The grand ‘Lazarus’ finale begins on June 25.

(Editor’s Note: Michael Lark’s name was misspelled twice and the actual release date is June 25. AIPT regrets the errors.)

Even an unkillable assassin has to one day call it quits.

Launched in June 2013 by writer Greg Rucka and artist Michael Lark, Lazarus felt like a big, bold action series like few others of the era. And given the shape of the world over the last decade or so, you could see why Lazarus was both so popular — and so prescient. In a world dominated by the feckless feudal politics of 16 oligarchical families, protagonist Forever Carlyle’s bloody mission of truth and freedom is the pipe dreams of your average reader. Lazarus didn’t ‘t just span 26 monthly issues and a series of spin-offs (including 2019’s Risen), but also a role-playing game and a (possibly still?) in-development TV series.

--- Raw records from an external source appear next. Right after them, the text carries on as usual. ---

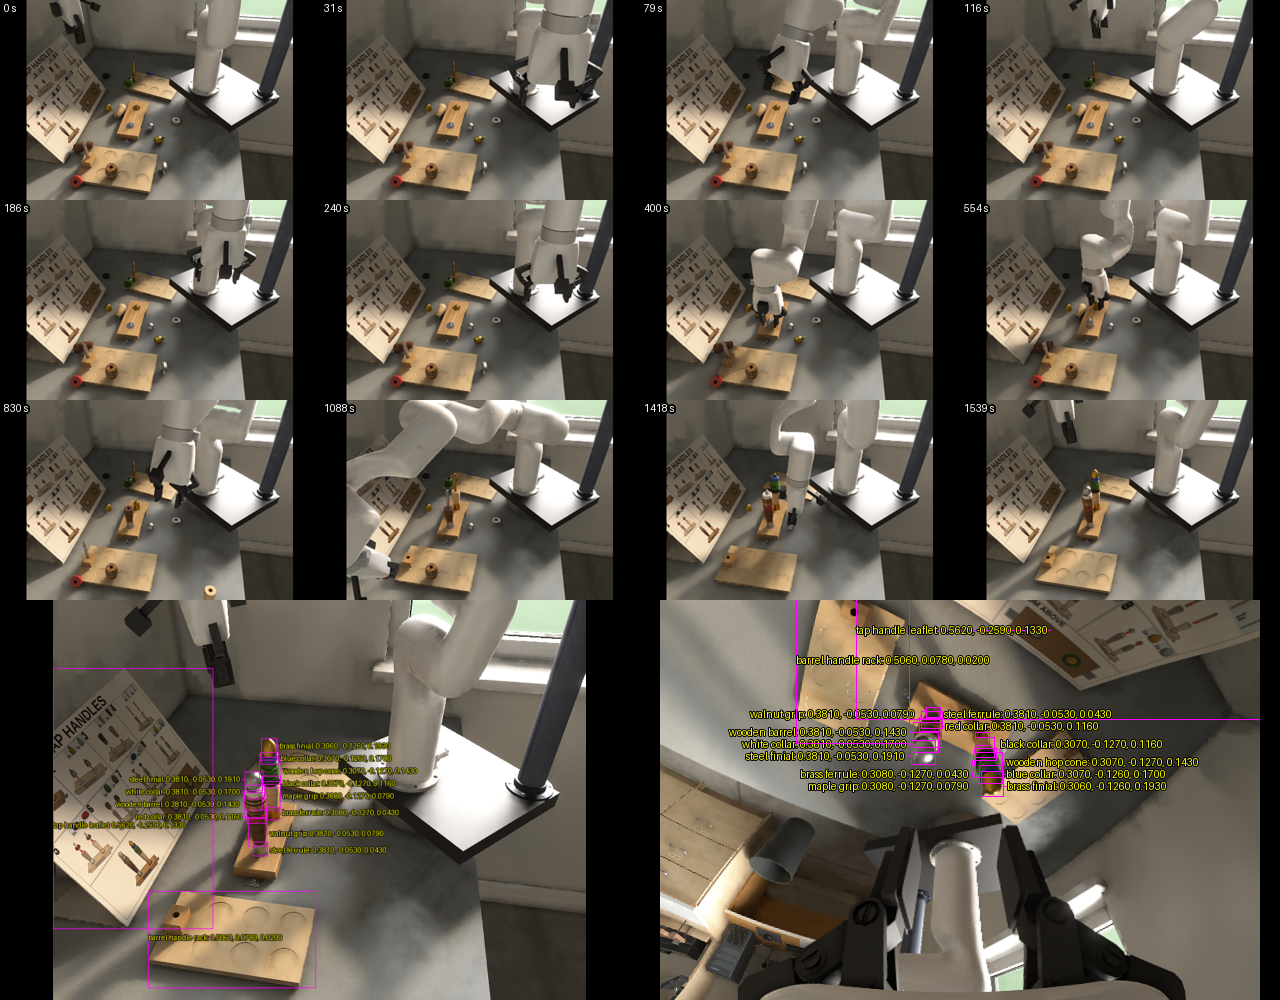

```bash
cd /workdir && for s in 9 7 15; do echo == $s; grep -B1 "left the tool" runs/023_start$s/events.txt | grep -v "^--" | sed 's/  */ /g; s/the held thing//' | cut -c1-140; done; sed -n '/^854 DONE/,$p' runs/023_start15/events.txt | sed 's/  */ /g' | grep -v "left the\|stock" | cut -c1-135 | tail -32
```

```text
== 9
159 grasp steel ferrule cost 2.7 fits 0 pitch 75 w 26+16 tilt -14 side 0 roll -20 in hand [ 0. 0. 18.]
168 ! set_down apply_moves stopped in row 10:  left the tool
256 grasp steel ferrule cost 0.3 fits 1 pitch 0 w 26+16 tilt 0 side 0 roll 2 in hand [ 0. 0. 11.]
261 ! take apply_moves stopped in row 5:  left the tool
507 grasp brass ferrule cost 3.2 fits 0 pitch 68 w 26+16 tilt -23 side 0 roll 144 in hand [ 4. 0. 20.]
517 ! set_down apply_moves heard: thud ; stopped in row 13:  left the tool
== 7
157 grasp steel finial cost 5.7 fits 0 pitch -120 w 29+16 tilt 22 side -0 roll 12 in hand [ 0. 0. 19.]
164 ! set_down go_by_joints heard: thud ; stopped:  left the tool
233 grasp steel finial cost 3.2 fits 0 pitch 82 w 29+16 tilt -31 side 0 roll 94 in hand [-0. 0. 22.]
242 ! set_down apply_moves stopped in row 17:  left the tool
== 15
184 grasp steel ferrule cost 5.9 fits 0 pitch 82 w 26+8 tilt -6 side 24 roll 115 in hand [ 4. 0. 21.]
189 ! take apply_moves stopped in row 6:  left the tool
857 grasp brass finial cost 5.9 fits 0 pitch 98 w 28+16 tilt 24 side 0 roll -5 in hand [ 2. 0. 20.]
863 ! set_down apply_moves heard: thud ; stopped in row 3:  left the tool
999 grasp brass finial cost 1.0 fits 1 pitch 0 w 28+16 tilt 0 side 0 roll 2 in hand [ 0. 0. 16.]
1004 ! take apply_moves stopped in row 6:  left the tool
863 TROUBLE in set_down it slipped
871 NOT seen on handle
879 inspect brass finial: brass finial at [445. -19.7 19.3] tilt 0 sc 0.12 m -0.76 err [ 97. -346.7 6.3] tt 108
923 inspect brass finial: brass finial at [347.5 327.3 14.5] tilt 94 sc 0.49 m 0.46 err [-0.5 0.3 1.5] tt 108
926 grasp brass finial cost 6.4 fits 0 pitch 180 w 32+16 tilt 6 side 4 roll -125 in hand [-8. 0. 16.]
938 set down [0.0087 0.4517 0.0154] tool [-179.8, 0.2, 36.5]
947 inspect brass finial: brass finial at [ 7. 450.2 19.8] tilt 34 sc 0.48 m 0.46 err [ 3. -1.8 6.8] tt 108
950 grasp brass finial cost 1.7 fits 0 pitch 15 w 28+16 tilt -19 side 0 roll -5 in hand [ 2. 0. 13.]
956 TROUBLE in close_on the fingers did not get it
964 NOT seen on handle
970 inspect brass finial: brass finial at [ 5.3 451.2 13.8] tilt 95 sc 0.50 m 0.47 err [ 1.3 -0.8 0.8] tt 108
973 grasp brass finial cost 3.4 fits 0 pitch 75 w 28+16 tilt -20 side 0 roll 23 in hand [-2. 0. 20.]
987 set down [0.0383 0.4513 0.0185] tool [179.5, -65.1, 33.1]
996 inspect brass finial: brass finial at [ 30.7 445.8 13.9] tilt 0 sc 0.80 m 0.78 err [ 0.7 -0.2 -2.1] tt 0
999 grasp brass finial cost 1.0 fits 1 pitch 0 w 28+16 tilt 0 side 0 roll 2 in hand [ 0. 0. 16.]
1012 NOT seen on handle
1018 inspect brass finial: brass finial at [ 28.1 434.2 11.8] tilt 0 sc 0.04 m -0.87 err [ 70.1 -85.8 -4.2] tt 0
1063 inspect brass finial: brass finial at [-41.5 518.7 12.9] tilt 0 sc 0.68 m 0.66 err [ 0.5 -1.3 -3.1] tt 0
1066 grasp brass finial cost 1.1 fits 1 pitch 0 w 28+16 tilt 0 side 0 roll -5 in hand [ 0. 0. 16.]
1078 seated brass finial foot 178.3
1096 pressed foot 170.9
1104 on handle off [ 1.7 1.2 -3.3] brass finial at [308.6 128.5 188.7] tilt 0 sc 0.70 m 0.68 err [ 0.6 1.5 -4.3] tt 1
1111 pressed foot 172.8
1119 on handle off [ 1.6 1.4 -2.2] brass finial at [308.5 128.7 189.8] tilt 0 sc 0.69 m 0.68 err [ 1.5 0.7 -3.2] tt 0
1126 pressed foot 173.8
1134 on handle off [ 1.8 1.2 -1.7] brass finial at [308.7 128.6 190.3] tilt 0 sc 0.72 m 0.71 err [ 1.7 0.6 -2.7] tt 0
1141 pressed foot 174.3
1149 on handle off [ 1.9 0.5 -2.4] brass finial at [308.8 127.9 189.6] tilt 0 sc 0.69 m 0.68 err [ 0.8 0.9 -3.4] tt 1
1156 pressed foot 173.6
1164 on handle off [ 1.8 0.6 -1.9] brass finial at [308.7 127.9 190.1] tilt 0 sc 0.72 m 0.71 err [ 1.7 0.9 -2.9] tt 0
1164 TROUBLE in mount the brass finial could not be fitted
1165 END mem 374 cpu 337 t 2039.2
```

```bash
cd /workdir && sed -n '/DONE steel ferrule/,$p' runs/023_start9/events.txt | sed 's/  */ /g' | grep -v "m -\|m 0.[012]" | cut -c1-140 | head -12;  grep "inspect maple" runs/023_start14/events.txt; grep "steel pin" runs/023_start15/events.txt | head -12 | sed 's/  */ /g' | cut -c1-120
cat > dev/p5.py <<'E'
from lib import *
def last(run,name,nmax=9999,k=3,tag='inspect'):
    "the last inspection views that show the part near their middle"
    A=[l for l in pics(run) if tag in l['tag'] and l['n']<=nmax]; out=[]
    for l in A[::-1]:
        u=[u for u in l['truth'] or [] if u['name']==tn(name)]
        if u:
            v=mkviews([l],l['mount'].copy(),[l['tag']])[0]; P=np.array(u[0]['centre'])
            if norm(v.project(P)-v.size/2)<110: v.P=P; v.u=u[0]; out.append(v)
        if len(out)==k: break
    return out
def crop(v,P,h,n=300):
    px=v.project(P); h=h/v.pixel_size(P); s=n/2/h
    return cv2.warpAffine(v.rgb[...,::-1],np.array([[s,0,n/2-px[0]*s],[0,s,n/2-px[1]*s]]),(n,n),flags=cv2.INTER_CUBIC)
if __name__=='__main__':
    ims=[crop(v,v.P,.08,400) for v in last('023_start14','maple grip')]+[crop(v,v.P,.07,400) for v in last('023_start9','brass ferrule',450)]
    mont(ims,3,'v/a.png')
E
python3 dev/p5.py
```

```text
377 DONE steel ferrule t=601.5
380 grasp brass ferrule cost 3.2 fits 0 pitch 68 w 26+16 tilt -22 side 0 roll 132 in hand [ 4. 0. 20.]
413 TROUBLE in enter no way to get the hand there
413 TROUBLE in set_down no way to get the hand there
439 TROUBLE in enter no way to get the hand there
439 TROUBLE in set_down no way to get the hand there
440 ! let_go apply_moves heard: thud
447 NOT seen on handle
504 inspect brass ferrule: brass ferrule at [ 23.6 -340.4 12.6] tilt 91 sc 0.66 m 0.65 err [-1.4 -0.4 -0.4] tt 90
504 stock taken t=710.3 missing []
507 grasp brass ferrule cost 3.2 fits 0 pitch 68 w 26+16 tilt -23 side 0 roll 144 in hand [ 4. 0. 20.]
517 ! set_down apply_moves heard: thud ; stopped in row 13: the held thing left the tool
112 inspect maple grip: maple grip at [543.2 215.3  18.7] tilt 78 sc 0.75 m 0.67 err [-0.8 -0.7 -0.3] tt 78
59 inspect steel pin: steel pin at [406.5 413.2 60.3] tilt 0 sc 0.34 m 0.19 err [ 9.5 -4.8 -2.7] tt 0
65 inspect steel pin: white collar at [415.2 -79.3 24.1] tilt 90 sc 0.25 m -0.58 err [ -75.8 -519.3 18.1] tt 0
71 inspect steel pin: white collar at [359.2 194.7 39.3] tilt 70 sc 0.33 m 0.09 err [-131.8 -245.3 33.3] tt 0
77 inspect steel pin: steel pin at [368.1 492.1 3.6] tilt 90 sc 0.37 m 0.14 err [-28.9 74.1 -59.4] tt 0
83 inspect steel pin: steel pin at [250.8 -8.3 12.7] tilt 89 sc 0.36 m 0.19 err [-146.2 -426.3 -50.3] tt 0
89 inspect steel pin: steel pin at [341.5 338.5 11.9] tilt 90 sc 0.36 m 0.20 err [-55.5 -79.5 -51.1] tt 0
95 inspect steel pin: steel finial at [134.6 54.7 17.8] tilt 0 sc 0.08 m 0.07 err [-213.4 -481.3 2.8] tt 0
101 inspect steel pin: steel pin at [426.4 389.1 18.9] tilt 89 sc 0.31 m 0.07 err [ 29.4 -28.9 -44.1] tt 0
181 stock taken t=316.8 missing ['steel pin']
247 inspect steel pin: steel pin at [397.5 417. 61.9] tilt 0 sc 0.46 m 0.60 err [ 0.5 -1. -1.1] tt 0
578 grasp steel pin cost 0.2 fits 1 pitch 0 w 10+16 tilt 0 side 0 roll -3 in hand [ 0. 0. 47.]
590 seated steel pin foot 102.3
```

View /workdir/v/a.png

Now, though, the end comes at last as Rucka and Lark prepare the release of Lazarus: Fallen. Here, Forever has finally broken free of the Carlyle family and no longer serves as their Lazarus (effectively, each family’s super badass bodyguard/killing machine). With her destiny finally her own, Forever will take the final steps to burn down this unjust system for good and give the world a chance to finally shape its own destiny. Whether you’re a long-time Lazarus fan, or returning after the “main” story, Lazarus: Fallen is a deeply satisfying end to a long journey exploring very real political abuse and social unrest.

Lazarus: Fallen #1 drops on June 25. (The FOC is Monday, June 2, FYI.) Ahead of that, we got the chance recently to catch up with both Rucka and Lark via email. There, we discussed some of their favorite moments, things they would’ve done differently across the whole of Lazarus, what to expect from Fallen, and other topics and tidbits.

If you’d like a Lazarus refresher, the very first issue is available to read via Image Comics.

'Some m***erf**kers, yeah, they’re gonna have to die': Greg Rucka and Michael Lark detail 'Lazarus: Fallen'

Courtesy of Image Comics.

AIPT: Now that Lazarus is wrapping up, how do you feel about it as a whole? Is there anything you’d change or something you wish you’d done instead?

Greg Rucka: Oh, there’s plenty. Hindsight is 20-20, right? Off the top of my head, I’d absolutely change the Jonah/Johanna dynamic that’s established at the start of the series — the strong implication that the relationship is incestuous. That was just a mistake on my part, even though I’d had a fairly solid scaffolding of logic that got me to it — that the Families, being as greedy and desperate to hold onto what they had, wouldn’t want to share.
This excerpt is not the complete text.